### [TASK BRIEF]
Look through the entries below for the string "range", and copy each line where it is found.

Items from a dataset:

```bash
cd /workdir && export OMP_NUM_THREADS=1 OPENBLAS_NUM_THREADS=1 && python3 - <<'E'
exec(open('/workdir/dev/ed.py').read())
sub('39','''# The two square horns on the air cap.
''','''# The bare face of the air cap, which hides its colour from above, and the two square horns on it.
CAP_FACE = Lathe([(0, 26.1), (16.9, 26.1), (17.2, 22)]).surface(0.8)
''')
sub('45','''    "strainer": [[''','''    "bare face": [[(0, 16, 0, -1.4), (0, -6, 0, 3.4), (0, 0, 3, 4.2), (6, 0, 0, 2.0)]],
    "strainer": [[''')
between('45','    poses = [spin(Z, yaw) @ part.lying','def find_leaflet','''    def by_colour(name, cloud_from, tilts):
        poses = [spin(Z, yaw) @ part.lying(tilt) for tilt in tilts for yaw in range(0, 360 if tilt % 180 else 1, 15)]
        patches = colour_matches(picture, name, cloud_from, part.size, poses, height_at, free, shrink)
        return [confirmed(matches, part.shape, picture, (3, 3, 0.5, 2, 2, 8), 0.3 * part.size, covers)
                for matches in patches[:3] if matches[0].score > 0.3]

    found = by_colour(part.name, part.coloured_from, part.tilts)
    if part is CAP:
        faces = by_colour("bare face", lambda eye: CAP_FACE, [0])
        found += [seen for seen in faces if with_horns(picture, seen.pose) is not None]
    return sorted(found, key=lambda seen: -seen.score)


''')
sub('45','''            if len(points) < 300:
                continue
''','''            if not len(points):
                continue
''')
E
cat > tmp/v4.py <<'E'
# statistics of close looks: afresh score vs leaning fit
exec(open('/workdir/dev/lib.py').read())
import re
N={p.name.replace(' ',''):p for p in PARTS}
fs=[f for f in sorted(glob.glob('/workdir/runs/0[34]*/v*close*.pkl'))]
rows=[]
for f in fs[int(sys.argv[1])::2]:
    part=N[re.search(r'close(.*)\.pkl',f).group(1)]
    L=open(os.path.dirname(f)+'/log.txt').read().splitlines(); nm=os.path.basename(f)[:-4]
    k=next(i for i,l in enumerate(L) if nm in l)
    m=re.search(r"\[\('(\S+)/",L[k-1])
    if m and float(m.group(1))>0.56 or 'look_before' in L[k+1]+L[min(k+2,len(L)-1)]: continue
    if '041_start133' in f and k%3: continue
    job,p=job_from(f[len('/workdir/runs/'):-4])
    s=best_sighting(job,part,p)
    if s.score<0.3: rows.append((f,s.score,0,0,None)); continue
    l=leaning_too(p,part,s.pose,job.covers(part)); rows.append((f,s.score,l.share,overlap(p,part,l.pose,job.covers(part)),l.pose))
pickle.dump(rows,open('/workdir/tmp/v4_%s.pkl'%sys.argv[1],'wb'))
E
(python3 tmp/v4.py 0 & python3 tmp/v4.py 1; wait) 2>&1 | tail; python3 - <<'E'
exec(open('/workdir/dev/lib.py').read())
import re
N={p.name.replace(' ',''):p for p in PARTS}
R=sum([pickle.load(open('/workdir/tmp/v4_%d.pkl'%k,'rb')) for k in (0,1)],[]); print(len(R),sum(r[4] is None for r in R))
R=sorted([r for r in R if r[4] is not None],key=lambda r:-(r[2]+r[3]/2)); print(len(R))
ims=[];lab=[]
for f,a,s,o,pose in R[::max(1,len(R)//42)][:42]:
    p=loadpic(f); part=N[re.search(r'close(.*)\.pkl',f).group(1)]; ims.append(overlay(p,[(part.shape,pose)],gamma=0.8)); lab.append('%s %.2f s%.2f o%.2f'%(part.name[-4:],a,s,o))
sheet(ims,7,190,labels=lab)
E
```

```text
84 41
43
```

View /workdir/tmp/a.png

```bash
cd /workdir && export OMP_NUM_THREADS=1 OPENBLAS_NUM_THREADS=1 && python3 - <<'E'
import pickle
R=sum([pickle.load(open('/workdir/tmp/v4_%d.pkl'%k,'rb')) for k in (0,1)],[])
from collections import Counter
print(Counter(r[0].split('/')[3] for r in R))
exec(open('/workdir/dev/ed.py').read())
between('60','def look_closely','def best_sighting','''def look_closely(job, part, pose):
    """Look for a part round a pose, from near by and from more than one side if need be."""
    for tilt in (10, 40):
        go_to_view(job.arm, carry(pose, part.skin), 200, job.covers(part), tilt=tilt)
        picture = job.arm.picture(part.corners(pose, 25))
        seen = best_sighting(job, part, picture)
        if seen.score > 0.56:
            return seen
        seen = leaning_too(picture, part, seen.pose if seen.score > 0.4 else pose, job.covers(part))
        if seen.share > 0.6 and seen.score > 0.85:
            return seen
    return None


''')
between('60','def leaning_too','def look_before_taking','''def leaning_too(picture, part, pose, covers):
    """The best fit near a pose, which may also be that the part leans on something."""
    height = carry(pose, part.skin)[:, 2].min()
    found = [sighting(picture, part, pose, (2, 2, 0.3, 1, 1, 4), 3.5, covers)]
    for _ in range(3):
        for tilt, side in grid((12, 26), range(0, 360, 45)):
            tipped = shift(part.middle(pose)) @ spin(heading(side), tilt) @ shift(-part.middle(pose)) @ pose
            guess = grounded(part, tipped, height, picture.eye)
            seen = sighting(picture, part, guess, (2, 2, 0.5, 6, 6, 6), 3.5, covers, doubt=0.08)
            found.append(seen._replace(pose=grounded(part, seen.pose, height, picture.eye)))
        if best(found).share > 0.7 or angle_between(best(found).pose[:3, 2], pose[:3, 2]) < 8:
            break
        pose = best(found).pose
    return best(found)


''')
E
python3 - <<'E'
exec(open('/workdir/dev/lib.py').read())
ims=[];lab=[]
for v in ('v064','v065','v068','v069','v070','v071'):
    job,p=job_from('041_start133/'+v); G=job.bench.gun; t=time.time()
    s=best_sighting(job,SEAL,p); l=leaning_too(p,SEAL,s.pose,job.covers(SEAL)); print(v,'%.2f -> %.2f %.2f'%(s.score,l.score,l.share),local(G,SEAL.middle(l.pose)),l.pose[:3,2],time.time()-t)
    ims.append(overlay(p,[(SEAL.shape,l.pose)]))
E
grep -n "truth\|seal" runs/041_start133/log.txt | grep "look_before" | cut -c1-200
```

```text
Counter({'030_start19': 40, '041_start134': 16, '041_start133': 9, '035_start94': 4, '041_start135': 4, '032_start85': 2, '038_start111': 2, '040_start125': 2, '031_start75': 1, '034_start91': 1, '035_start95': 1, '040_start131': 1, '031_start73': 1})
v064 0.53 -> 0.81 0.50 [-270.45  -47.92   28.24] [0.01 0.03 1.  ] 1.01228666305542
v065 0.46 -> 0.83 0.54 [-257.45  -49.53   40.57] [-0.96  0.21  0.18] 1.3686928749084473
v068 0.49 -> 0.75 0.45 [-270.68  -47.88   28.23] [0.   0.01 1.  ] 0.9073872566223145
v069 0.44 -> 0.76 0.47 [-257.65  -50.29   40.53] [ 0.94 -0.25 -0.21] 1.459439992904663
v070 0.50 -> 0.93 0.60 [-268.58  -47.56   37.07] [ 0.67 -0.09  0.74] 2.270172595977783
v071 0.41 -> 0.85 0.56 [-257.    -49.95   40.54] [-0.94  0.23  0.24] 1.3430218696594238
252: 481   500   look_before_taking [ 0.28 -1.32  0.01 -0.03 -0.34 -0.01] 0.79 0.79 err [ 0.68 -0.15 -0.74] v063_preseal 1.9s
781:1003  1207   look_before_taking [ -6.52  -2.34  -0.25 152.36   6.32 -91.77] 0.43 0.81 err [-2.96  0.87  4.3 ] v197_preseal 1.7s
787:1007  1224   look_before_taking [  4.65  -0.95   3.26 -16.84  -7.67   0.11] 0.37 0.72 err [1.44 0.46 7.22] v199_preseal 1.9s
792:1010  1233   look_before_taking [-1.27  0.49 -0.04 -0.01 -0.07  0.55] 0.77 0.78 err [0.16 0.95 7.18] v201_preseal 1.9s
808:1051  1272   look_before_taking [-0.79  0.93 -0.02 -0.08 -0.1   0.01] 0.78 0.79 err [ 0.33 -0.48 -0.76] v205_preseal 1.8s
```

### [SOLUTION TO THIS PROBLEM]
        poses = [spin(Z, yaw) @ part.lying(tilt) for tilt in tilts for yaw in range(0, 360 if tilt % 180 else 1, 15)]
    for _ in range(3):
        for tilt, side in grid((12, 26), range(0, 360, 45)):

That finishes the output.